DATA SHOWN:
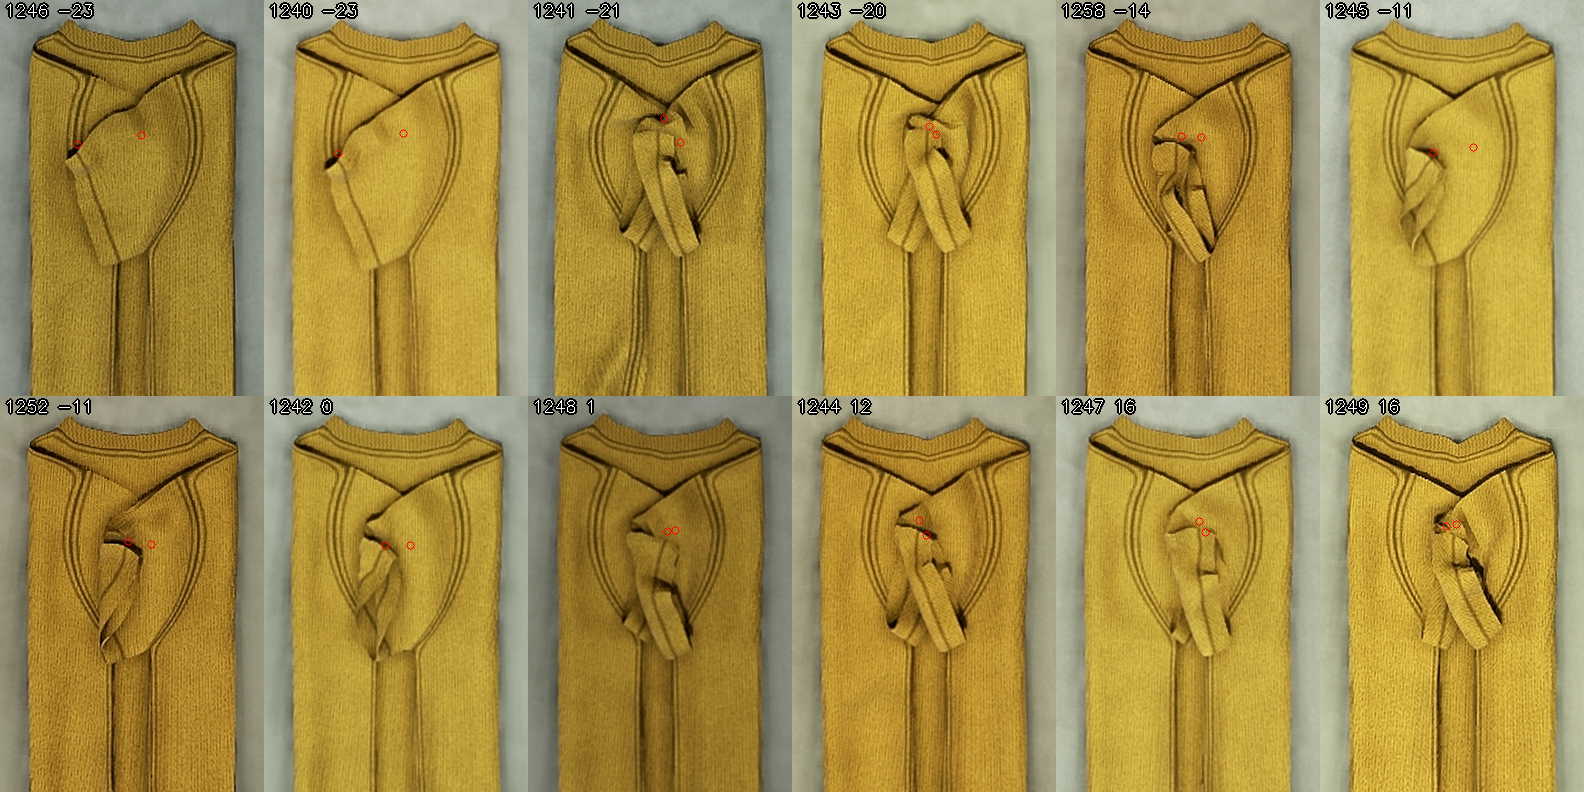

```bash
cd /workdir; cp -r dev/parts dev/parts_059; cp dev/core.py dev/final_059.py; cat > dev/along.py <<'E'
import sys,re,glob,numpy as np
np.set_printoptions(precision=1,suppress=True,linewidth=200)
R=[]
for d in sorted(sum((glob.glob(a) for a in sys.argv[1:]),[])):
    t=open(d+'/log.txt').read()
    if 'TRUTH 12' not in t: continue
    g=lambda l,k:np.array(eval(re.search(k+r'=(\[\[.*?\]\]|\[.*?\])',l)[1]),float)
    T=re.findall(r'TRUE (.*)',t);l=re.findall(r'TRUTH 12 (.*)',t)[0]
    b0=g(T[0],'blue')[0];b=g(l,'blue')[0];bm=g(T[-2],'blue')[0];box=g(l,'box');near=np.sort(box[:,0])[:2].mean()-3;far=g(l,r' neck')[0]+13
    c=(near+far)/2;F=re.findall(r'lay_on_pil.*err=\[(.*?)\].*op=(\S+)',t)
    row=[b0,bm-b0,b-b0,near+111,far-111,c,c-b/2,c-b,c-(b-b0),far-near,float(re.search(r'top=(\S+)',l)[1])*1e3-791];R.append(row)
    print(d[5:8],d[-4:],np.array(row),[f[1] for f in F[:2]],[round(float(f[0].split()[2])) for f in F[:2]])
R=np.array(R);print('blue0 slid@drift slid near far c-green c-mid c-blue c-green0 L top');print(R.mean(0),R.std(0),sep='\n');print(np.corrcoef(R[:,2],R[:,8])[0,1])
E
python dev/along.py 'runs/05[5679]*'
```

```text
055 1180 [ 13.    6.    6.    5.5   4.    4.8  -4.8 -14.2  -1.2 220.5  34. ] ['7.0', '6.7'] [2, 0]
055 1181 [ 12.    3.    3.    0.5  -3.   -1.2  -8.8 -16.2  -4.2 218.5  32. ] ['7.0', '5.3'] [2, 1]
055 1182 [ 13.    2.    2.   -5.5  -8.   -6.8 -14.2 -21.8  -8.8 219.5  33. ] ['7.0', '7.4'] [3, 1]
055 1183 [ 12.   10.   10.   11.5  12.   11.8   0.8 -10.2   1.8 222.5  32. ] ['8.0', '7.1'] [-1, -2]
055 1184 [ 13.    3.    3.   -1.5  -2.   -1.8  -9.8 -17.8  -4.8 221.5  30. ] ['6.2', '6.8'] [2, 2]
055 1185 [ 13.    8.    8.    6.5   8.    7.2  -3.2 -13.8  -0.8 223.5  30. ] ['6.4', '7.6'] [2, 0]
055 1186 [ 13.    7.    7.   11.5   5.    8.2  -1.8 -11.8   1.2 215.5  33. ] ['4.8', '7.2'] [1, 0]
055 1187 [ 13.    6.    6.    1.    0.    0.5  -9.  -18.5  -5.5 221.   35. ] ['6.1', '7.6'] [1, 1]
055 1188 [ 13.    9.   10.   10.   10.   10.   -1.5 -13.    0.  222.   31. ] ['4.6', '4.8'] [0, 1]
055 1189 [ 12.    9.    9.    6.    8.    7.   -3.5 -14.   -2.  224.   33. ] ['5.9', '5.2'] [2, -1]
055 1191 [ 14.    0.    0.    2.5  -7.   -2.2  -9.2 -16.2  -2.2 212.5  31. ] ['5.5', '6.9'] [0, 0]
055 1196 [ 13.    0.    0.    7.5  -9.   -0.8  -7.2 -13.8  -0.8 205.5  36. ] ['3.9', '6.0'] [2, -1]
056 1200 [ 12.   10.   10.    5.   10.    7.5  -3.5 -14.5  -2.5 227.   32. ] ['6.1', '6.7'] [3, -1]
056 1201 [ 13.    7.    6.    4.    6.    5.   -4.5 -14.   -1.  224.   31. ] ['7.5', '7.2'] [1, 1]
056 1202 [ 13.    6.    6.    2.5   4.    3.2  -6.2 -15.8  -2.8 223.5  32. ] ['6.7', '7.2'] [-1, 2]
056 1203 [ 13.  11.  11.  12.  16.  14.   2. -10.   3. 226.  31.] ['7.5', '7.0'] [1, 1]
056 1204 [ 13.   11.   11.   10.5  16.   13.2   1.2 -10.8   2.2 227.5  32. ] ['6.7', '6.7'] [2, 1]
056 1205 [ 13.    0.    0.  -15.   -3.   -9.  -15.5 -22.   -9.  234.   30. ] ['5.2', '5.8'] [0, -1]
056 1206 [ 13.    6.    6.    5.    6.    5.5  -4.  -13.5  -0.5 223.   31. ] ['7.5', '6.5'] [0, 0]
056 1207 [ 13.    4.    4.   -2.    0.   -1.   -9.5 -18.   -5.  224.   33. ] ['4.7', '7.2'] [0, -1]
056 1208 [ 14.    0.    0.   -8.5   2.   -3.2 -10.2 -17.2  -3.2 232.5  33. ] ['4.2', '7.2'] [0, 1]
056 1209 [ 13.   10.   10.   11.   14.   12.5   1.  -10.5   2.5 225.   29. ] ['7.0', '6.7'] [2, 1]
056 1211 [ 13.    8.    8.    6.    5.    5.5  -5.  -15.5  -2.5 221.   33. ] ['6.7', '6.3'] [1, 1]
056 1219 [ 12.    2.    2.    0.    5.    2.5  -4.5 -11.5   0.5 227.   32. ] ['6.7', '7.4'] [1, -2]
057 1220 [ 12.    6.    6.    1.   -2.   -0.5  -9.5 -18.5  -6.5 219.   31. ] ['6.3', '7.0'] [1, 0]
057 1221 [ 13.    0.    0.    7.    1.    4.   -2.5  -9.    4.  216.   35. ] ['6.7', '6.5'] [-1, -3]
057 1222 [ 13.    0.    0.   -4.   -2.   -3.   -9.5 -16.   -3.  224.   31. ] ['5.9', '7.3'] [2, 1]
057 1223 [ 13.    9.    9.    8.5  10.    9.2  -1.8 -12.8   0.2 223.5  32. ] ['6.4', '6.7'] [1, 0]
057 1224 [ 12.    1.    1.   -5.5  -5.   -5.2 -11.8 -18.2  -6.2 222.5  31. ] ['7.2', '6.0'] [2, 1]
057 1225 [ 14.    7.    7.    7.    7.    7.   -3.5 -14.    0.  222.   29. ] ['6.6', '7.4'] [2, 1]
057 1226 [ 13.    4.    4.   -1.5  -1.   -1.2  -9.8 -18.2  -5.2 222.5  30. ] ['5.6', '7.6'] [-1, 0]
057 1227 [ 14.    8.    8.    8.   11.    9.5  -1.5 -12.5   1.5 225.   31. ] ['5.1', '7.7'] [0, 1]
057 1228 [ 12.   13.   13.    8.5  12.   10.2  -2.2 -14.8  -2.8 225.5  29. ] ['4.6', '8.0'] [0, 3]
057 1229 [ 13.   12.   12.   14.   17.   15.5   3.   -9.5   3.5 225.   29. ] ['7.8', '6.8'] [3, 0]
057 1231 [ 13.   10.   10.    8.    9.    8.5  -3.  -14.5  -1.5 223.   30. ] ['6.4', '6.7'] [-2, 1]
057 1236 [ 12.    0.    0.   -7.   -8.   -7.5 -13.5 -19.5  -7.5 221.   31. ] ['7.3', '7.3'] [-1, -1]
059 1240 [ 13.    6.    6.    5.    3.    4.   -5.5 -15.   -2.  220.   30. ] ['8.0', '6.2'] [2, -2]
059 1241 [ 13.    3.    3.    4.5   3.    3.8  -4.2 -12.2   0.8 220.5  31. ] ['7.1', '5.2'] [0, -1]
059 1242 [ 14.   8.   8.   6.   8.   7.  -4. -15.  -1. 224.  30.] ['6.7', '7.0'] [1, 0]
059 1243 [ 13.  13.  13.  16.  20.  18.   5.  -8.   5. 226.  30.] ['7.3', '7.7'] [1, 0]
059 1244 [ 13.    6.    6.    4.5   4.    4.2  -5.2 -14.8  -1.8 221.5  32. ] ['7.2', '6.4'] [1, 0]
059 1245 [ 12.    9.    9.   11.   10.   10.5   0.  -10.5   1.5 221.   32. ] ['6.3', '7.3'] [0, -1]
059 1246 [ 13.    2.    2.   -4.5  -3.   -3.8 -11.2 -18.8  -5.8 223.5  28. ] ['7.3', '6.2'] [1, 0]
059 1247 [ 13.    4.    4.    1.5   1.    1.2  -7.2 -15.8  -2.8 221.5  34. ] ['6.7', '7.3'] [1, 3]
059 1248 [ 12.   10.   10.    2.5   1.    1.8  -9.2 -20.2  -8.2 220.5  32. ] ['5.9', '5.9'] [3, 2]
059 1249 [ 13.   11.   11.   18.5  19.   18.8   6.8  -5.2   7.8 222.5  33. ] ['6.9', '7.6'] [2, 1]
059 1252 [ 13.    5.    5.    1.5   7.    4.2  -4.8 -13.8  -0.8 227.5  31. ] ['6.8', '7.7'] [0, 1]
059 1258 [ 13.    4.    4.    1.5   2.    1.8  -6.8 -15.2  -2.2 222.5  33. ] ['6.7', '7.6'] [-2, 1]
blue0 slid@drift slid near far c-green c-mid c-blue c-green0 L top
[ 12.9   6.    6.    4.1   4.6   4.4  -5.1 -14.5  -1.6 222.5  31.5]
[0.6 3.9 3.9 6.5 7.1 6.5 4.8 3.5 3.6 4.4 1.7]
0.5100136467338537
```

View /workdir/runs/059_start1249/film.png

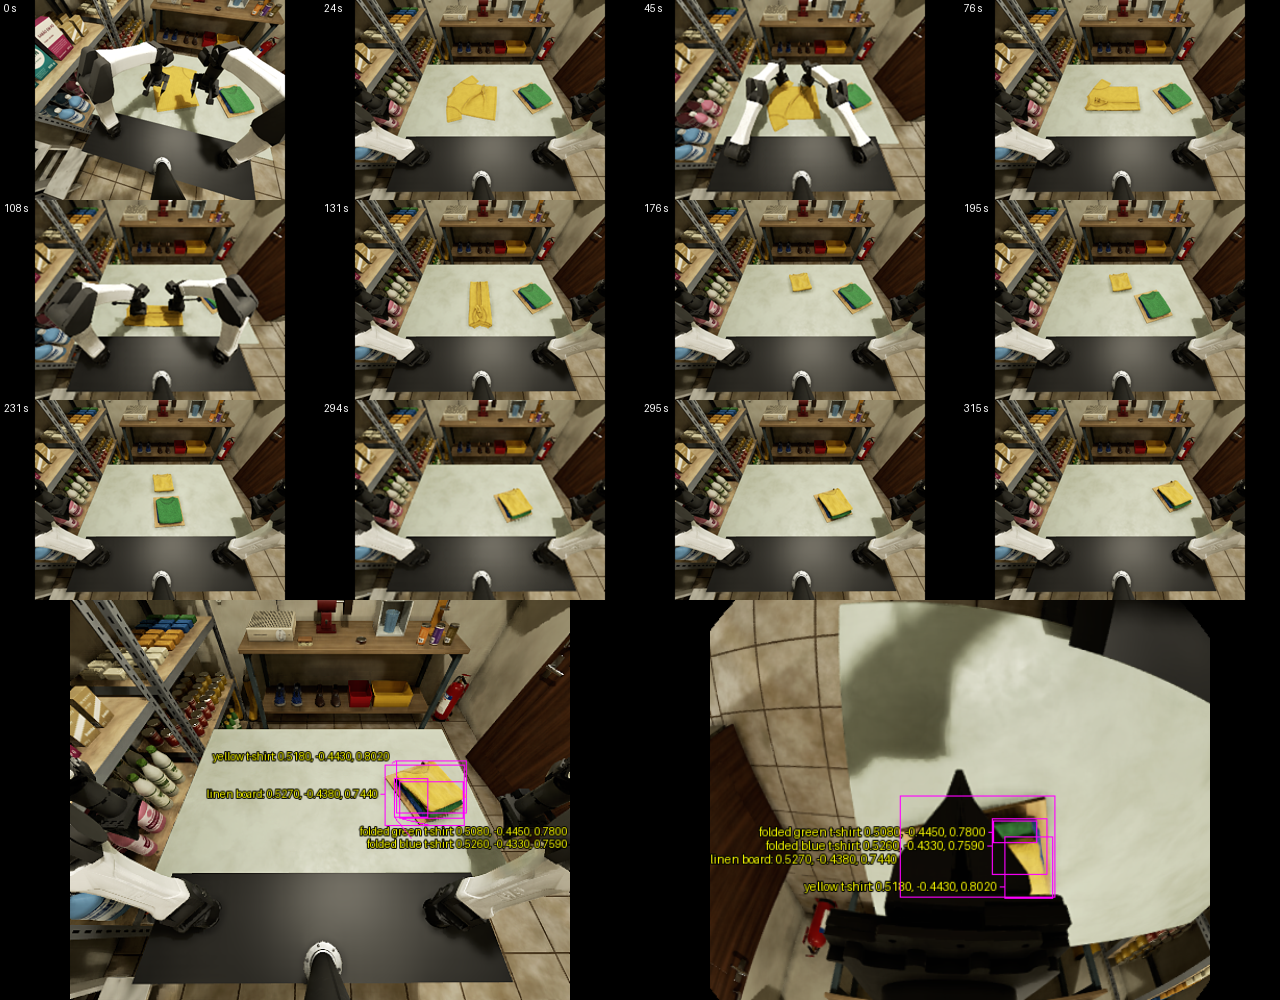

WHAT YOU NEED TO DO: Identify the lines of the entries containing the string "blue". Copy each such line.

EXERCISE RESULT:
    b0=g(T[0],'blue')[0];b=g(l,'blue')[0];bm=g(T[-2],'blue')[0];box=g(l,'box');near=np.sort(box[:,0])[:2].mean()-3;far=g(l,r' neck')[0]+13
R=np.array(R);print('blue0 slid@drift slid near far c-green c-mid c-blue c-green0 L top');print(R.mean(0),R.std(0),sep='\n');print(np.corrcoef(R[:,2],R[:,8])[0,1])
blue0 slid@drift slid near far c-green c-mid c-blue c-green0 L top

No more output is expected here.